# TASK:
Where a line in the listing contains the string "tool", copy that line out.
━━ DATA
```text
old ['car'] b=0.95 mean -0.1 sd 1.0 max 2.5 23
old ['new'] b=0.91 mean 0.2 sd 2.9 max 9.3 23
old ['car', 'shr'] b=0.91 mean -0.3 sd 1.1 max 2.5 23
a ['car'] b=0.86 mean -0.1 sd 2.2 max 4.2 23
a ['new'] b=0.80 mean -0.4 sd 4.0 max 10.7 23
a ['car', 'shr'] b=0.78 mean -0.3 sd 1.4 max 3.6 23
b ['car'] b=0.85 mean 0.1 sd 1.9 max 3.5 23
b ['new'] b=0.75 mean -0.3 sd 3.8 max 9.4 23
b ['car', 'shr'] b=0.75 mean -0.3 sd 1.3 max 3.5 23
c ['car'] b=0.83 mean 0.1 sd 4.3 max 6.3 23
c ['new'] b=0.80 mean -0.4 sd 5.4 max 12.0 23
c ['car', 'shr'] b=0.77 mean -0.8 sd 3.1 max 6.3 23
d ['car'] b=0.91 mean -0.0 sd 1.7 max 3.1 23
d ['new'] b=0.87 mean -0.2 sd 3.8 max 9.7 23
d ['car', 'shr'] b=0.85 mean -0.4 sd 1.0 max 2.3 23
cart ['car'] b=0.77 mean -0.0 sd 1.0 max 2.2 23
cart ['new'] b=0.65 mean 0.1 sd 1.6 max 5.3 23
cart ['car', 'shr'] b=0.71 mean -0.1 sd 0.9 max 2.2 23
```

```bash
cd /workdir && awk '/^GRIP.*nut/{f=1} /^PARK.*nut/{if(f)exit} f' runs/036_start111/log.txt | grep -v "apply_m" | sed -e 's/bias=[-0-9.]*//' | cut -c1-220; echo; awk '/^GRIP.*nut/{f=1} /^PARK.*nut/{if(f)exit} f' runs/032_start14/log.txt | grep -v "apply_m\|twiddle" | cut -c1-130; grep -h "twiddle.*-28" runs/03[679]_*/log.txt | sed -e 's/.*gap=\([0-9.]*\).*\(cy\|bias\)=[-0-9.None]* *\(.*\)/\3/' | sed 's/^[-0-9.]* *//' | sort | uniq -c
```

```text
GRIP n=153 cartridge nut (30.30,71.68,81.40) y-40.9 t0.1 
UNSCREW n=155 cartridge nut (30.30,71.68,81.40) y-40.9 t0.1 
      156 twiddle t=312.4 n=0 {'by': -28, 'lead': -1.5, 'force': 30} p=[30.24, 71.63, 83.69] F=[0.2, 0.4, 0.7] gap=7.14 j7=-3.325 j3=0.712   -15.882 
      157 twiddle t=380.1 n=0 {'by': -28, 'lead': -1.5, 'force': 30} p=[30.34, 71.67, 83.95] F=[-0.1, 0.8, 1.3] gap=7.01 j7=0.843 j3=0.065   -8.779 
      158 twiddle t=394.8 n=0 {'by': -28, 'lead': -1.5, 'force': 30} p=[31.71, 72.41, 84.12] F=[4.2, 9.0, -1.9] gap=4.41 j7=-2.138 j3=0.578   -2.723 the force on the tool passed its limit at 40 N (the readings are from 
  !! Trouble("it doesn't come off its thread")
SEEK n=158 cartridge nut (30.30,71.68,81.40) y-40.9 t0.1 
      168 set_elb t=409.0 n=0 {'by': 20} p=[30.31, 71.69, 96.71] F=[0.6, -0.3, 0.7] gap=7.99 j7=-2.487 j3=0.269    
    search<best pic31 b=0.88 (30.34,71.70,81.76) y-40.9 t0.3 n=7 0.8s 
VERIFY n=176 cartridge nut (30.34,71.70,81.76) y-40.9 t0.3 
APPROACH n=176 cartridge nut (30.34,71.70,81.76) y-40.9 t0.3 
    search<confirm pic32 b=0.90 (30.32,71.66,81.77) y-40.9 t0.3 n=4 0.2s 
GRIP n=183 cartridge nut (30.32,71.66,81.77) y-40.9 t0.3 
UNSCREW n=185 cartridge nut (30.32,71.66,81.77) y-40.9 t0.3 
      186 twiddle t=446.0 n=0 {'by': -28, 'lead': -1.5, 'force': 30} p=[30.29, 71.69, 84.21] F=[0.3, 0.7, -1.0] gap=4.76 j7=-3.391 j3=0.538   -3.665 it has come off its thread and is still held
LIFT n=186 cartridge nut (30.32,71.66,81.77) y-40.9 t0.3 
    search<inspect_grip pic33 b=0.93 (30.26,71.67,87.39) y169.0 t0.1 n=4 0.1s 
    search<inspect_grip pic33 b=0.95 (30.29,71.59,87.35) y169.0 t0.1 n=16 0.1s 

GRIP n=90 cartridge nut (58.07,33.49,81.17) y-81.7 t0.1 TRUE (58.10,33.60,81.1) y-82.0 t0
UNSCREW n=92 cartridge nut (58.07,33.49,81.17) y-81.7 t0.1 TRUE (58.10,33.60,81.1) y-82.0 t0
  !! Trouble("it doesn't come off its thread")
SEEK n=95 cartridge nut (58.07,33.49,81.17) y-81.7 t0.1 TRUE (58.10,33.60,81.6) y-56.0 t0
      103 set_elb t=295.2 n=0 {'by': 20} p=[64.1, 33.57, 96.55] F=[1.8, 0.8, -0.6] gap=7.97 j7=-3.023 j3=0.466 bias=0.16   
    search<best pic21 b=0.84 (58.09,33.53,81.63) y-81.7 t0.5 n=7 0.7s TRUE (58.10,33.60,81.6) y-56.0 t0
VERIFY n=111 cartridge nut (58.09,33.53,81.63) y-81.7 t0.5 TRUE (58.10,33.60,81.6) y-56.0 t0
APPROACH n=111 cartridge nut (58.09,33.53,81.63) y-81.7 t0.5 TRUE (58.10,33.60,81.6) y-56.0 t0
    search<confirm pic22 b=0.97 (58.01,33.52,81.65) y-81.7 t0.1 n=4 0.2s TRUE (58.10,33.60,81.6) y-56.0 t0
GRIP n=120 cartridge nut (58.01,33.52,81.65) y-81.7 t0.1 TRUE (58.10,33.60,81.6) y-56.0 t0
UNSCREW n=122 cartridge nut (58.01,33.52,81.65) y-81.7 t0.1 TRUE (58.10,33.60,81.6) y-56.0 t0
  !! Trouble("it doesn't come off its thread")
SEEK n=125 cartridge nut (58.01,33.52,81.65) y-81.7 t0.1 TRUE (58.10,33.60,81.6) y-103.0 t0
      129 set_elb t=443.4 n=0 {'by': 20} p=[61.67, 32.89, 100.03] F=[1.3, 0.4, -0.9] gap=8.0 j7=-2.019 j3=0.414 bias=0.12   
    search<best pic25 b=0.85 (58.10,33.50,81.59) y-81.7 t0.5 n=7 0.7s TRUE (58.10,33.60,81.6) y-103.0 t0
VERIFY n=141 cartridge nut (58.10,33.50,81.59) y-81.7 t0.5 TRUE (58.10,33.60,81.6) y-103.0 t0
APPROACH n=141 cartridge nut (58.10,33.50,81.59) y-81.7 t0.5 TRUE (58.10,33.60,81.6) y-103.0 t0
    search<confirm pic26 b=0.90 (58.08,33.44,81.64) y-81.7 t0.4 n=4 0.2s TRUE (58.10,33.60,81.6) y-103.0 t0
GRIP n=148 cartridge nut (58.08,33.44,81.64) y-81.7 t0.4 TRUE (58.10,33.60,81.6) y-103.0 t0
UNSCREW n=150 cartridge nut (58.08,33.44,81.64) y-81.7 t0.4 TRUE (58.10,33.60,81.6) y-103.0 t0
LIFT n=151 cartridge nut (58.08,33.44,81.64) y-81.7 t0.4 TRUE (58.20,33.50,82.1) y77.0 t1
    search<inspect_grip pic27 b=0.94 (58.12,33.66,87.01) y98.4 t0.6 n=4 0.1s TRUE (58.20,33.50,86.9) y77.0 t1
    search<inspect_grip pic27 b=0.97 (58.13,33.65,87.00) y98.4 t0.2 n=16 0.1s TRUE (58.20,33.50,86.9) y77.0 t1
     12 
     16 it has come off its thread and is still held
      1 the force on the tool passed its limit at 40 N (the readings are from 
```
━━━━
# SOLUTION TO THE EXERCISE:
      158 twiddle t=394.8 n=0 {'by': -28, 'lead': -1.5, 'force': 30} p=[31.71, 72.41, 84.12] F=[4.2, 9.0, -1.9] gap=4.41 j7=-2.138 j3=0.578   -2.723 the force on the tool passed its limit at 40 N (the readings are from 
      1 the force on the tool passed its limit at 40 N (the readings are from 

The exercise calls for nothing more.